Updated: May 30, 2021
By Marcus Peter
The year 2020 brought with it perhaps some of the biggest conundrums to have beset humanity in a century or so. Today, at the end of the year, we are called to reassess our response to the challenges that 2020 brought with it.
What has been outstanding to note is that while the culture of death continued to grow, from advances in infanticide being legalized in Argentina, to the voting for yet another presidential candidate that has been a public advocate for legitimizing the murder of the unborn, the world also saw a culture of fear develop. The very same voices who would not bat an eyelid in snuffing out the life of the unborn, the helpless, and the elderly, successfully enacted campaigns imputing guilt upon one and all who did not step into line with their rhetoric pertaining to COVID-19.

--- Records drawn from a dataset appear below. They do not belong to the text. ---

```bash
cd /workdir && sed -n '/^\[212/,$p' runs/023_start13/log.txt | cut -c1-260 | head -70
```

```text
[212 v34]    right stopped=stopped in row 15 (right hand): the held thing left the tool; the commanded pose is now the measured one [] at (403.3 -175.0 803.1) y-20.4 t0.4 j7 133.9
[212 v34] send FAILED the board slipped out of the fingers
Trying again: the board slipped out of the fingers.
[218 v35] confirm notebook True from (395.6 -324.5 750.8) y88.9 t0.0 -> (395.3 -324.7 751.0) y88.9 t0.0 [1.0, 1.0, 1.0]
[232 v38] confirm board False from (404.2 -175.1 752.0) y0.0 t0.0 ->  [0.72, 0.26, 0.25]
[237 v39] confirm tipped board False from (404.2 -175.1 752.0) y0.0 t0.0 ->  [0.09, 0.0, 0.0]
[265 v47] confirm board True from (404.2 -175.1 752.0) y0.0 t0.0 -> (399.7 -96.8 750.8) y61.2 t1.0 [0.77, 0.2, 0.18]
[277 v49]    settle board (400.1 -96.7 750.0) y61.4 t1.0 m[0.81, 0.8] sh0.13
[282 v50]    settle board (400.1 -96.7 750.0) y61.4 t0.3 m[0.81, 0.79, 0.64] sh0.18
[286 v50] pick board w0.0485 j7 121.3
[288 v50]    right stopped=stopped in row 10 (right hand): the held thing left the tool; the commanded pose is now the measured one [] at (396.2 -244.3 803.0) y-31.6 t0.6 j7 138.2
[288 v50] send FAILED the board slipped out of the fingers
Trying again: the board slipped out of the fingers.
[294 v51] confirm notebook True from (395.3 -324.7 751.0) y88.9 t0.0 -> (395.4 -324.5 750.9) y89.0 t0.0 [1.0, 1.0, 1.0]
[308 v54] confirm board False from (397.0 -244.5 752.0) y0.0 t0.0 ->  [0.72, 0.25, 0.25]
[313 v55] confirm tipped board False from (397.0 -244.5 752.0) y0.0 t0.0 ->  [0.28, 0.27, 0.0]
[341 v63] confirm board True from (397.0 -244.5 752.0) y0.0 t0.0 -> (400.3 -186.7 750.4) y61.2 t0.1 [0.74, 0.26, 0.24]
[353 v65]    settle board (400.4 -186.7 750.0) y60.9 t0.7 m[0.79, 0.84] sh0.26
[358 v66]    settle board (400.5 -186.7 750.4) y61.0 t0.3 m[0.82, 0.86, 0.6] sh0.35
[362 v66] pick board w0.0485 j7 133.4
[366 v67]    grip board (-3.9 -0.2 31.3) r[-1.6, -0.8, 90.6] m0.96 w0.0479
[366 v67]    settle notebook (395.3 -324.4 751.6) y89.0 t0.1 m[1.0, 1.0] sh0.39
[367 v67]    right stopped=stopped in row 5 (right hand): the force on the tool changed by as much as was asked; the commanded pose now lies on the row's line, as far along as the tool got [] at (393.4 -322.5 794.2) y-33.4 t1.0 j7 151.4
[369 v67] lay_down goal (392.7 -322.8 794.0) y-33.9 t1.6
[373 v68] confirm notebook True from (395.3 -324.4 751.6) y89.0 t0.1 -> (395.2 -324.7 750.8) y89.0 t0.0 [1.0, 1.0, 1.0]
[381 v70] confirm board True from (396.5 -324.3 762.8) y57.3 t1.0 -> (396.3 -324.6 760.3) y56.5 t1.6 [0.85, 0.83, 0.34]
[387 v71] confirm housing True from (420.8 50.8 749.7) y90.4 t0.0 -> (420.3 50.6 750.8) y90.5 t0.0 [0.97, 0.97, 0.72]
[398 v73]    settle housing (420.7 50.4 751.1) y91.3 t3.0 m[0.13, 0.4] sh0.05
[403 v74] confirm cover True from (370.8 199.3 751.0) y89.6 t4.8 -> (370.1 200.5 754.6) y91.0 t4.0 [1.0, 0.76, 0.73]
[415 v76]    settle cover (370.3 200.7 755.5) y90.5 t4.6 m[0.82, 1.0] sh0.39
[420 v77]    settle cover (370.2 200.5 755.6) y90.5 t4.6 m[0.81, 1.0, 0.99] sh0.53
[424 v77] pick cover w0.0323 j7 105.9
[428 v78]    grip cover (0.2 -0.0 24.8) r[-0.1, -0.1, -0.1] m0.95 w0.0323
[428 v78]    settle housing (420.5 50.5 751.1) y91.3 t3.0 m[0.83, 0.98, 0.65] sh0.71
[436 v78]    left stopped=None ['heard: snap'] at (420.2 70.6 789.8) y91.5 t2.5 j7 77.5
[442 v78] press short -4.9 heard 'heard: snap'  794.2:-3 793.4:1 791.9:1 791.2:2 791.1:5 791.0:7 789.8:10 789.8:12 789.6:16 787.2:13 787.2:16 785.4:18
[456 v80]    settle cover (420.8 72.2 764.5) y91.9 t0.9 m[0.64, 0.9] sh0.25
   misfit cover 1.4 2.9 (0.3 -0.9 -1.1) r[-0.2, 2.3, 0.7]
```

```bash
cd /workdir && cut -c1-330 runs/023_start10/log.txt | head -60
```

Through a narrative of fear put forth by worldwide media and social media, a virus successfully tore apart communities, isolated entire societies, affected the education of a generation, and crippled national economies. While the virus itself is very real and poses legitimate concern, the fear with which the human race has been responding to the virus will undoubtedly engender lasting detrimental results.
In the wake of the pressure cooker of fear that the world has been forced to live in for most of 2020, how are we to look forward to 21? John Paul II tells us how: with hope.
In his Apostolic Exhortation at the end of the year 2000, Novo Millenio Ineunte, John Paul II exhorts the faithful to enter into the new millennium with hope. His words are as poignant now as they were then.
May this year of our Lord 2021 be lived as a continual, "...unceasing hymn of praise to the Trinity" and also "as a journey of reconciliation and a sign of true hope for all who look to Christ and to his Church".
Despair is an easy fallback. It requires no effort on one's part. One needs to merely give up on life. One needs merely to throw in the towel, and expect no salvation in the obstacle one faces. Hope demands a childlike vigor, an innocent and relentless openness to the newness that the Father ever showers upon His Church and the world. Make no mistake. This coming year will be tougher on the Church than 2020 was. The journey forward for the Church is certainly still difficult, "[it] will perhaps be long, but we are encouraged by the hope that comes from being led by the presence of the Risen One and the inexhaustible power of his Spirit, always capable of new surprises." (John Paul II, Novo Millenio Ineunte, 12).
Our God is the one who makes all things new. Contrary to the trite cliche, our God is not a Lord of the journey but the Master of the destination. His plan is undefeatable precisely because He has established a unified teleology for all His creatures. All things come from Him and to Him they will return for only in Him do they find purpose. He is ever in control. This is our hope. This world is our pilgrimage ground. We are but sojourners. In the face of the darkest night, ours is a light within that far outshines any sense of despair. We are Christians. We are not afraid of death because our Lord has conquered death. For the faithful, human death is but an entry into true and eternal life. This is our hope.
We are children of the Father. The Apostle John reminds us of this, "Little children, you are of God, and have overcome them; for he who is in you is greater than he who is in the world." 1 John 4:4.
Blessed New Year from all of us at the St. Peter Institute.